Yet it is absolutely true, as noble Lords have already said, that it is somehow thought that to be active in politics is less reputable than, for example, supporting a charitable or voluntary organisation; many of us do that as well. That is exaggerated, underlined and repeated every time one of us contributes something to our local church or favourite charity and gets respect from the tax system for so doing, in exactly the way that the noble Lord, Lord Campbell-Savours, has described. If politics is an honourable activity, why are we not allowing our fellow citizens to recognise that and, in their own way, be more active participants through the gift aid system?

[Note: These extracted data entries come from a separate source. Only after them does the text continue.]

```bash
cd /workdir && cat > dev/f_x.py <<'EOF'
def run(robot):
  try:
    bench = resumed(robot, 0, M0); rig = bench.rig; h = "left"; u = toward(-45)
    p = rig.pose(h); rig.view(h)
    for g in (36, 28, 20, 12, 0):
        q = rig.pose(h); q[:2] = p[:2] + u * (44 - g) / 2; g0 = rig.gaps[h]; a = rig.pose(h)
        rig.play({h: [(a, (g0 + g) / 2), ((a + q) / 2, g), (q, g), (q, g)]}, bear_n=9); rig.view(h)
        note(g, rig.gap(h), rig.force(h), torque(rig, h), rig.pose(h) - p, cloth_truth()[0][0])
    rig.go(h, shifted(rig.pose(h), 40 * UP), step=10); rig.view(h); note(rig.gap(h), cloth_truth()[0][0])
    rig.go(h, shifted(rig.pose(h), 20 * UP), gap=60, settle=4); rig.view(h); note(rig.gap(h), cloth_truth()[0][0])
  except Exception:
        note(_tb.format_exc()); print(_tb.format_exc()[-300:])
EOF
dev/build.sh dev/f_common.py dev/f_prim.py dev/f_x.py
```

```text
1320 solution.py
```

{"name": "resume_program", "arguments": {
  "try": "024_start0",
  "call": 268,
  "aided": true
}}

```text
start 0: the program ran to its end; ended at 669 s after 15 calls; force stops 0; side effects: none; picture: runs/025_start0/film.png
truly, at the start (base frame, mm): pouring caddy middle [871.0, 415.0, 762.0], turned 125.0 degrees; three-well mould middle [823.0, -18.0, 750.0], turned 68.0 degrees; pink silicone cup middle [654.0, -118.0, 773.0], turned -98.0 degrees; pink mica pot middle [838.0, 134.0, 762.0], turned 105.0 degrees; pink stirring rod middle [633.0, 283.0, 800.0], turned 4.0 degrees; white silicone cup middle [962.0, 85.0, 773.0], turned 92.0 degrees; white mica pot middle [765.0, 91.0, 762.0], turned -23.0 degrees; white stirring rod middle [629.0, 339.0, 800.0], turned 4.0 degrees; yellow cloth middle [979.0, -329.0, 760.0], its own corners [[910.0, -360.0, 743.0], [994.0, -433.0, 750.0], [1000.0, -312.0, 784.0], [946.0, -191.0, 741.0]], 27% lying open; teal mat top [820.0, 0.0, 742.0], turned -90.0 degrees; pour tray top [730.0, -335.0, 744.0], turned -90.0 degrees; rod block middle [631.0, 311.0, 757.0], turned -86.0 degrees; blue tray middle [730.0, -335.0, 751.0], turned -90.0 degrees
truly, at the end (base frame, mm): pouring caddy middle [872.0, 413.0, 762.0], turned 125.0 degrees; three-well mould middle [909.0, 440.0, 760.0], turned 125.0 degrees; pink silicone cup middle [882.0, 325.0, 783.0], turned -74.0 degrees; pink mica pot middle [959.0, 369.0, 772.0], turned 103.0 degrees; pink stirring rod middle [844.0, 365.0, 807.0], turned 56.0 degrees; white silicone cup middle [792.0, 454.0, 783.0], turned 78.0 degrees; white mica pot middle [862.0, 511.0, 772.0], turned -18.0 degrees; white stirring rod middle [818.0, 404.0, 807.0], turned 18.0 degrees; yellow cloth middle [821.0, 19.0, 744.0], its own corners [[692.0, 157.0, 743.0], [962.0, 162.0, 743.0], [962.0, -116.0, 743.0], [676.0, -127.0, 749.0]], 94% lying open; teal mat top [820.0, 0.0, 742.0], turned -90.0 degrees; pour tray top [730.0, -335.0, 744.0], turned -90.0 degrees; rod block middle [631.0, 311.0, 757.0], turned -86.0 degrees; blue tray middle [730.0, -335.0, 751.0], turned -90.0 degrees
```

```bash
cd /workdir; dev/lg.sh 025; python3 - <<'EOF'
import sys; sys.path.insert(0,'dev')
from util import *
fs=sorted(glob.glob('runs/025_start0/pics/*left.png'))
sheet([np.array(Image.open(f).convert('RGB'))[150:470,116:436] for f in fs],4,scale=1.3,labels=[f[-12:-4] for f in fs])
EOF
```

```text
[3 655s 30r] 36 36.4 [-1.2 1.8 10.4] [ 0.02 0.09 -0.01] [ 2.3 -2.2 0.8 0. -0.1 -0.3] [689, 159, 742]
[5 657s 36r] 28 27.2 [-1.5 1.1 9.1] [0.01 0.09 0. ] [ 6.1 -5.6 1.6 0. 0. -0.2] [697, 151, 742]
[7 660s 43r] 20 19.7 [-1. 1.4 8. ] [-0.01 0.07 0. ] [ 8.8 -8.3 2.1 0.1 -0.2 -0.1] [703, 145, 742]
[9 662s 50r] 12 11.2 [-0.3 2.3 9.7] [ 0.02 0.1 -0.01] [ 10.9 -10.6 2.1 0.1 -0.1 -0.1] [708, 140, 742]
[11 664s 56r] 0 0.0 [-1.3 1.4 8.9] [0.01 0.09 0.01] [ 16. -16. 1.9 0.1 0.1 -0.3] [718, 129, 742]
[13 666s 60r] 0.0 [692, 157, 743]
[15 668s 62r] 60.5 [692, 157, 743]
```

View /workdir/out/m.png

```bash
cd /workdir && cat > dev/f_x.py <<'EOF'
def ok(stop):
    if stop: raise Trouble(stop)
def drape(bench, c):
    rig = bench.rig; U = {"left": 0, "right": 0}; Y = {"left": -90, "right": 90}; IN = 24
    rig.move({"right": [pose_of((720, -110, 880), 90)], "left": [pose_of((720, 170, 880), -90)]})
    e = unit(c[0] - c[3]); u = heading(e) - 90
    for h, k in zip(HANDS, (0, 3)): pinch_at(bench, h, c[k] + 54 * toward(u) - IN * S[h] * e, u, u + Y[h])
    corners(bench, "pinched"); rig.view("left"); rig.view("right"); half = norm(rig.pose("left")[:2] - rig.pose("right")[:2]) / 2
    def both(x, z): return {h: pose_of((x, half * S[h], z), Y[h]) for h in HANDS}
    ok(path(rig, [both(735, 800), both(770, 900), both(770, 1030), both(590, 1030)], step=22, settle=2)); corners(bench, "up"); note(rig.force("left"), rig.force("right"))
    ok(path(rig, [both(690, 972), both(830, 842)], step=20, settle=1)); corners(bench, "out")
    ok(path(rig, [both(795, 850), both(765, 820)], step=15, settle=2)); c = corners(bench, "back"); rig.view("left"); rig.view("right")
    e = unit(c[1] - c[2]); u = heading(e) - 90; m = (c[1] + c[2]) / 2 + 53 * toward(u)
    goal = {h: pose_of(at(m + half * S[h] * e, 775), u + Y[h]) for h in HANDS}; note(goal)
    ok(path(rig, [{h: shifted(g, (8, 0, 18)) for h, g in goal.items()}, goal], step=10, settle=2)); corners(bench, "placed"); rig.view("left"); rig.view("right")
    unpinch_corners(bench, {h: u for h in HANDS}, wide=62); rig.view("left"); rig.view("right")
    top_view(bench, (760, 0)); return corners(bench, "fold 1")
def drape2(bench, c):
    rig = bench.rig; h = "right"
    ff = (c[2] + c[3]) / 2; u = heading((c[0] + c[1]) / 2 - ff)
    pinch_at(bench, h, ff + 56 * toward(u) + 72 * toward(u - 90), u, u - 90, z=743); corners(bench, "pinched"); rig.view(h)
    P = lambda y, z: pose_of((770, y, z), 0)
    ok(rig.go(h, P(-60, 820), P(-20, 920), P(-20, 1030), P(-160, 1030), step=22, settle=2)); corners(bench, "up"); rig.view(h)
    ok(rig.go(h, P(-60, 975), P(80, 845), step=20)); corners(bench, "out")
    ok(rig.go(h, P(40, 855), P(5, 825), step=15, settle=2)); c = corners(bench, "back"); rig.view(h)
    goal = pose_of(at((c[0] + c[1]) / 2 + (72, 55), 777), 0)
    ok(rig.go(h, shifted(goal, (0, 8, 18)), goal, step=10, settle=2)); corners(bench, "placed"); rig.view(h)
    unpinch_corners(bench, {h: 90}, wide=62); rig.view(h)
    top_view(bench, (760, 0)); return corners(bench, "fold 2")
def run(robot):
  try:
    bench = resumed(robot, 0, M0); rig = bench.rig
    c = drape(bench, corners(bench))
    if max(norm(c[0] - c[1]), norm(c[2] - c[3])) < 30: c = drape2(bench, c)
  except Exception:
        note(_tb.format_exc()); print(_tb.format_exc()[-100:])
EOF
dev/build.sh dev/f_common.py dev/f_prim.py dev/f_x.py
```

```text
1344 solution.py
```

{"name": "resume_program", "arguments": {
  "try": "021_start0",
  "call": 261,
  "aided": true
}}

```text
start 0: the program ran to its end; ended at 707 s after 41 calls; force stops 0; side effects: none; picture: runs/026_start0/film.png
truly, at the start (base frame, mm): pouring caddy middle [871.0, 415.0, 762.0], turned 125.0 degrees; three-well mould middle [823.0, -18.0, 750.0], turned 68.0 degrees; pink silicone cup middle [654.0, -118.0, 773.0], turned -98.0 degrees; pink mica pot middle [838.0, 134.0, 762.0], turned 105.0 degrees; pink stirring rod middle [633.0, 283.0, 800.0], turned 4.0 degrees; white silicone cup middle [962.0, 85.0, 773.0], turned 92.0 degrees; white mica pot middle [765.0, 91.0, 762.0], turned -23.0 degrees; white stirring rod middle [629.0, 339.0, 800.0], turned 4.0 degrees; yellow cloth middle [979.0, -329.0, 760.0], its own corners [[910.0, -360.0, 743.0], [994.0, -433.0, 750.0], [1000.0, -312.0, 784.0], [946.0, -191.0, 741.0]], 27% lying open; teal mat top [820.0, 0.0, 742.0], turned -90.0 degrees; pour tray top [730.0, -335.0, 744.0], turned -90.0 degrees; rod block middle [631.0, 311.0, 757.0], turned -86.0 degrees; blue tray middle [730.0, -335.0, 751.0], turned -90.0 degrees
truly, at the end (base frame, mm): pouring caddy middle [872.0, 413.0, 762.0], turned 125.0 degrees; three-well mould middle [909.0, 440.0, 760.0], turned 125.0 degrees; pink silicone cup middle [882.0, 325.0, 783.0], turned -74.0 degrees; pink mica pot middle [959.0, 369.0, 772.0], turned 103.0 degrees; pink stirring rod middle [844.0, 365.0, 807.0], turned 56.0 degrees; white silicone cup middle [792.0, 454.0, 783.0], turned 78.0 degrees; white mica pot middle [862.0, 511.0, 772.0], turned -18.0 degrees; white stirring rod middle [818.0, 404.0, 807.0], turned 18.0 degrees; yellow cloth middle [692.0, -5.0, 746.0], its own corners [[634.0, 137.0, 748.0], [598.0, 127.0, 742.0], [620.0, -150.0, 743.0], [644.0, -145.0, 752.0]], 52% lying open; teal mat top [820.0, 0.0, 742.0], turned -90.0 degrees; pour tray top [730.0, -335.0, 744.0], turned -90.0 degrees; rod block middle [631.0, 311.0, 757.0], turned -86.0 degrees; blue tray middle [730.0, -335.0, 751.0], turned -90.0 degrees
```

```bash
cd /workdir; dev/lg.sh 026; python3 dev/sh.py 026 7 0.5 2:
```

It is not just because of the way in which politics has been supported in recent years by bigger and bigger cheques from smaller and smaller numbers of people, but also because millions of people feel disenchanted by and disconnected from the business of politics, that we have reached such a low reputation in the public mind. It is far more important to engage and incentivise millions of people than to engage and incentivise millions of pounds. In those circumstances, it is perhaps worth reminding your Lordships’ House, in addition to the points already made by my noble friend Lord Hamilton, that the taxpayer already makes a huge contribution to the business of politics. For example, the Royal Mail free delivery of election addresses for every single party and contestant in the European parliamentary election in May will cost the taxpayer something between £30 million and £40 million. The sums that the noble Lord, Lord Campbell-Savours, is referring to are a drop in the ocean compared to that. Yet it is far more likely to engage the individual citizen in the business of politics than the necessity for every single elector to receive a separate delivery from each of the parties.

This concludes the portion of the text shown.